Council envisions elite bedroom community, business park in Baldwin City’s future
At the conclusion of their second visioning workshop Tuesday, Baldwin City Council members foresaw the city of the near future being the best bedroom community possible and one that has a new business park.
The council had its first visioning workshop last month at a Valley Falls retreat with the help of John Devine, a former Salina City Council member who now works as a facilitator and economic development consultant. The effort continued Monday with a 90-minute workshop before the council’s regular meeting.
In an attempt to learn what council members wanted for Baldwin City, Devine asked them to envision the city in 2020 and consider what needed to be in place to move toward that vision.
The need for a new business park dominated Monday’s discussion. It was needed, council members said, to expand the city’s tax base, increase stability of the local economy, add new rooftops and retain businesses and young hometown professionals.
With the advantages so obvious, Councilwoman Bonnie Plumberg wondered why the council hadn’t done more to make a new business park happen after receiving a May 2011 report from BG Consultants, Inc.
A partnership with Douglas County was essential to making progress, Plumberg said. She wondered if the county’s past expressed willingness to partner on a project was still there despite the city’s lack of progress.
The BG Consultants report identified two possible sites for a new business park: The 40.2-acre Rockers parcel north of U.S. Highway 56 at the High Street intersection and the 46.1-acre Barrett parcel north of U.S. 56 north of the Heritage Addition. The study estimated the cost of bringing infrastructure to the Rockers property at $950,000 and $790,000 to the Barrett parcel.
Devine and Baldwin City Administrator Chris Lowe cautioned there were risks with moving forward without doing the proper groundwork. If the kinds of businesses that would be interested in the park were not known, the city — which would not have a full-time position dedicated to marketing the park — could spend millions to purchase land and extend utilities and infrastructure to a new park only to see it sit empty, Lowe said.

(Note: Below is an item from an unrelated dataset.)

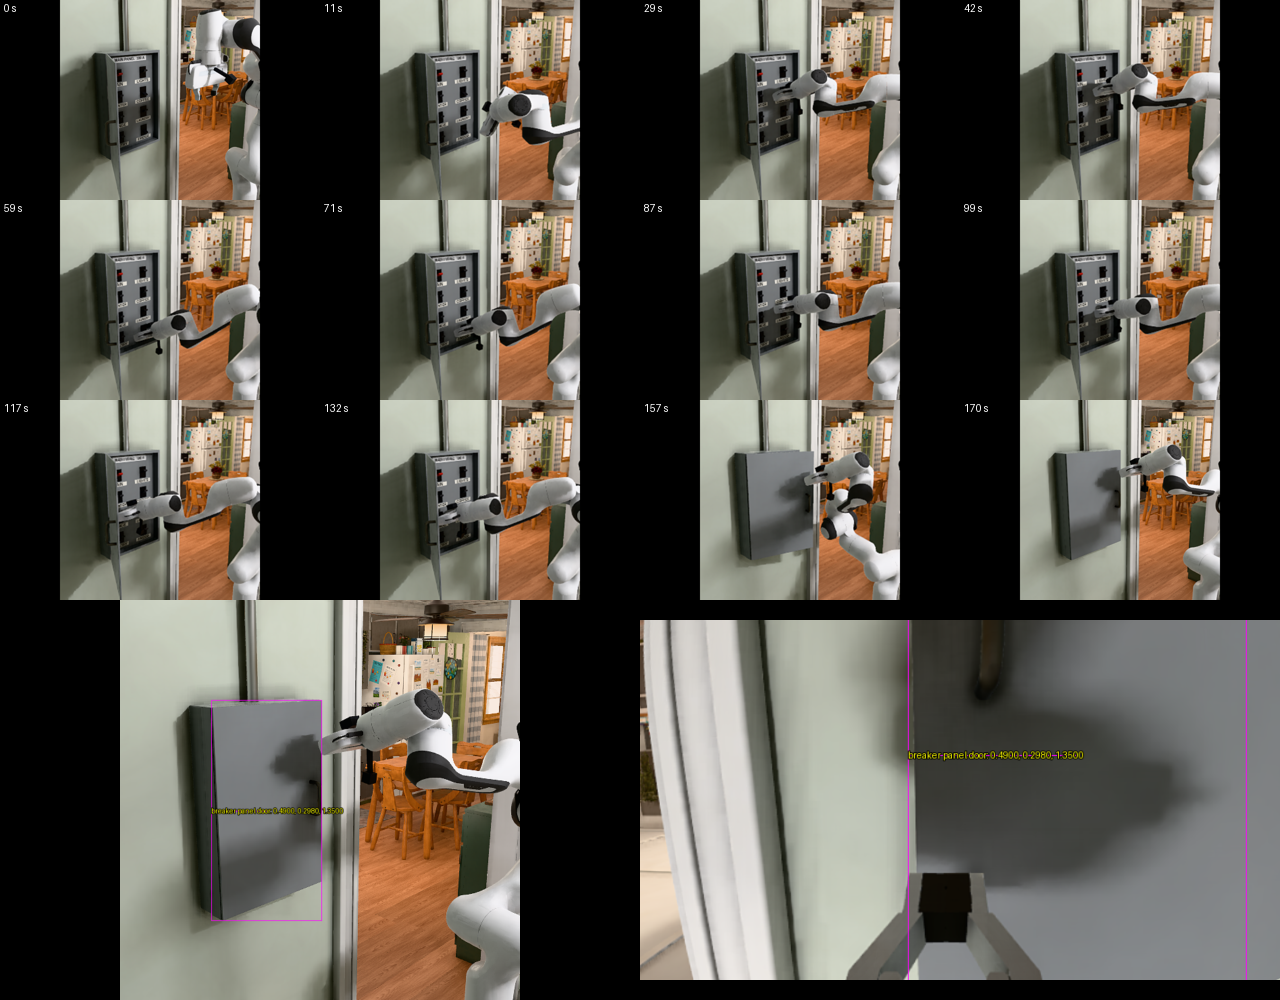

The city administrator also cautioned the current competitive environment has cities giving new businesses 100 percent property tax abatements for years. He said the council couldn’t expect a business park to provide an immediate, direct bump to the city’s property valuation. Benefits to city revenues would come from sales taxes and from new homes employees built in the community, he said.
Devine said the council could make progress on the park through a step-by-step process, which included:
• A marketing study centering on the kinds of tenants a park could realistically hope to attract to Baldwin City and identifying competition in the region.
• A comprehensive study of the cost to buy land and extend infrastructure to the site.
• An incentive plan, which would consider such things as property tax abatements, utility rate breaks and free land.
• A feasibility study of a park’s benefits.
Devine added there were ways other than manufacturing in which Baldwin City could be successful through marketing and investing resources. They were:
• A bedroom community, which attracted new residents for its high quality of life.
• A tourism destination community taking advantage of the area’s history.
• An arts and cultural center.
• A retail center.
Although it was agreed the community’s already strong historical and cultural activities offered opportunities, it was the consensus Baldwin City was best defined as a bedroom community.
“I guess what we can sell is a small-town lifestyle,” Lowe said. “We can sell small-town living, but we have to do it in a very high level.”
To do that would require first-class facilities, which brought discussion back to enhancing revenue. Councilman Shane Starkey said that meant attracting new companies with a business park despite the need to provide incentives.
“If we don’t have anything to give away, we give away opportunities,” he said.
The council will discuss the park again at its next visioning work session, scheduled for July 16.